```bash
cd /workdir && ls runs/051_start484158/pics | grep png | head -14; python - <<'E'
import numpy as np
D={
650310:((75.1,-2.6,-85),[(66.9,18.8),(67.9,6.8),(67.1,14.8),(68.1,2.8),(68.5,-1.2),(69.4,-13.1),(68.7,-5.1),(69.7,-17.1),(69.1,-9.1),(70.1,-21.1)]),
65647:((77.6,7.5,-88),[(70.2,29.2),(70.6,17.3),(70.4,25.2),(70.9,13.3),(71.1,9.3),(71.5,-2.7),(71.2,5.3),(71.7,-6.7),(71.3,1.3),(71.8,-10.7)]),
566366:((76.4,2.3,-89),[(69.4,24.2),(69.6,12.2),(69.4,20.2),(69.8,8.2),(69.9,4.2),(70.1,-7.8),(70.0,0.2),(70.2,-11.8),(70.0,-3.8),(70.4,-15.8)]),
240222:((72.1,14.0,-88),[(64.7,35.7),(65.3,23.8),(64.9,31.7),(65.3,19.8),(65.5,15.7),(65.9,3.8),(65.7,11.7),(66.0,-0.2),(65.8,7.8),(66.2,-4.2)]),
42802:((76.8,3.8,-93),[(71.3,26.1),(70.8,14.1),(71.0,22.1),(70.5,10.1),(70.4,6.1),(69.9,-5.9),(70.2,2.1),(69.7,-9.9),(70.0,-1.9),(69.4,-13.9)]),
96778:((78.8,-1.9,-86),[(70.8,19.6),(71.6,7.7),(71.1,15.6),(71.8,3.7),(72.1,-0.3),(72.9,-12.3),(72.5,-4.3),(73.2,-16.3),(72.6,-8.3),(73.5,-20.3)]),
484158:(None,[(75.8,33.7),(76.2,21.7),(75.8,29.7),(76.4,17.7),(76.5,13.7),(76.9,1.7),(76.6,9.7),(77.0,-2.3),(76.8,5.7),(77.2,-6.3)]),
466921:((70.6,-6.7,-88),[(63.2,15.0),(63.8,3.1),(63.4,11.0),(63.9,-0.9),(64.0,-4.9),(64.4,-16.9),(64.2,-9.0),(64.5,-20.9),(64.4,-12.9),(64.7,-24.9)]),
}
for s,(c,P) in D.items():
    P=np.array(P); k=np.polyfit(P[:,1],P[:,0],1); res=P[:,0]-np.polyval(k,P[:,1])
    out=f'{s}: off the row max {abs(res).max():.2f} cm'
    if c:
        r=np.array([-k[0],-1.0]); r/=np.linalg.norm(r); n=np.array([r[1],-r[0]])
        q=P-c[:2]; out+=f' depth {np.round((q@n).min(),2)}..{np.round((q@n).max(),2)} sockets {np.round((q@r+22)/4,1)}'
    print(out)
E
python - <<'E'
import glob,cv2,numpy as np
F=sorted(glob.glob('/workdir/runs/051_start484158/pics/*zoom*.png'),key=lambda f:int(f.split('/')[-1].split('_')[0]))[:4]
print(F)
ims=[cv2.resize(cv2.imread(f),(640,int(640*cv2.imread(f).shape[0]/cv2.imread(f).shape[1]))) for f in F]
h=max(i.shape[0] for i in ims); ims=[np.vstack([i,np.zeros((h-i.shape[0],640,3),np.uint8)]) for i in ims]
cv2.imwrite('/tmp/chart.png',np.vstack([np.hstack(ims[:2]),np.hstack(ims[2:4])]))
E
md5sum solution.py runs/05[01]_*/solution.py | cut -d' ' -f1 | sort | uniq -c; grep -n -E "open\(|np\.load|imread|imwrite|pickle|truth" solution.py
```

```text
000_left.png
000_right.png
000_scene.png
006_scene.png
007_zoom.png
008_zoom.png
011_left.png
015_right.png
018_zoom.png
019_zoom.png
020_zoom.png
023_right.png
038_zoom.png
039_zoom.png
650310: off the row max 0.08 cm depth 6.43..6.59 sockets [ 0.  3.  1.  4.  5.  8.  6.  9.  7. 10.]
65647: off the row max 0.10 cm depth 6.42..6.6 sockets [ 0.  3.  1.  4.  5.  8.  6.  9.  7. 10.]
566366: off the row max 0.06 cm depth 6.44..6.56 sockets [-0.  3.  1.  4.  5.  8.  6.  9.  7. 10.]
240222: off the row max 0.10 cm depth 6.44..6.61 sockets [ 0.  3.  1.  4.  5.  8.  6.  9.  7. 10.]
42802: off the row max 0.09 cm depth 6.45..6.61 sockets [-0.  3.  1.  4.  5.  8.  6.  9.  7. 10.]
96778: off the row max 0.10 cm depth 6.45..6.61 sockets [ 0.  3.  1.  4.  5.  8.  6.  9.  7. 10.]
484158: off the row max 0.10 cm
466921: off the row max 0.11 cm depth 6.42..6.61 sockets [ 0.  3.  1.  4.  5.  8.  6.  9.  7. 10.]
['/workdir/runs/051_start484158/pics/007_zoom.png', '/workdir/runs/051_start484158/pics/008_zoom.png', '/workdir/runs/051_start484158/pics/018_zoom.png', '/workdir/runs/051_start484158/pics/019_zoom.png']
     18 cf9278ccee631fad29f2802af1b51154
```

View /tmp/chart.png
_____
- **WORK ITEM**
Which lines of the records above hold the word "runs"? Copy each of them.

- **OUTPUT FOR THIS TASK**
cd /workdir && ls runs/051_start484158/pics | grep png | head -14; python - <<'E'
F=sorted(glob.glob('/workdir/runs/051_start484158/pics/*zoom*.png'),key=lambda f:int(f.split('/')[-1].split('_')[0]))[:4]
md5sum solution.py runs/05[01]_*/solution.py | cut -d' ' -f1 | sort | uniq -c; grep -n -E "open\(|np\.load|imread|imwrite|pickle|truth" solution.py
['/workdir/runs/051_start484158/pics/007_zoom.png', '/workdir/runs/051_start484158/pics/008_zoom.png', '/workdir/runs/051_start484158/pics/018_zoom.png', '/workdir/runs/051_start484158/pics/019_zoom.png']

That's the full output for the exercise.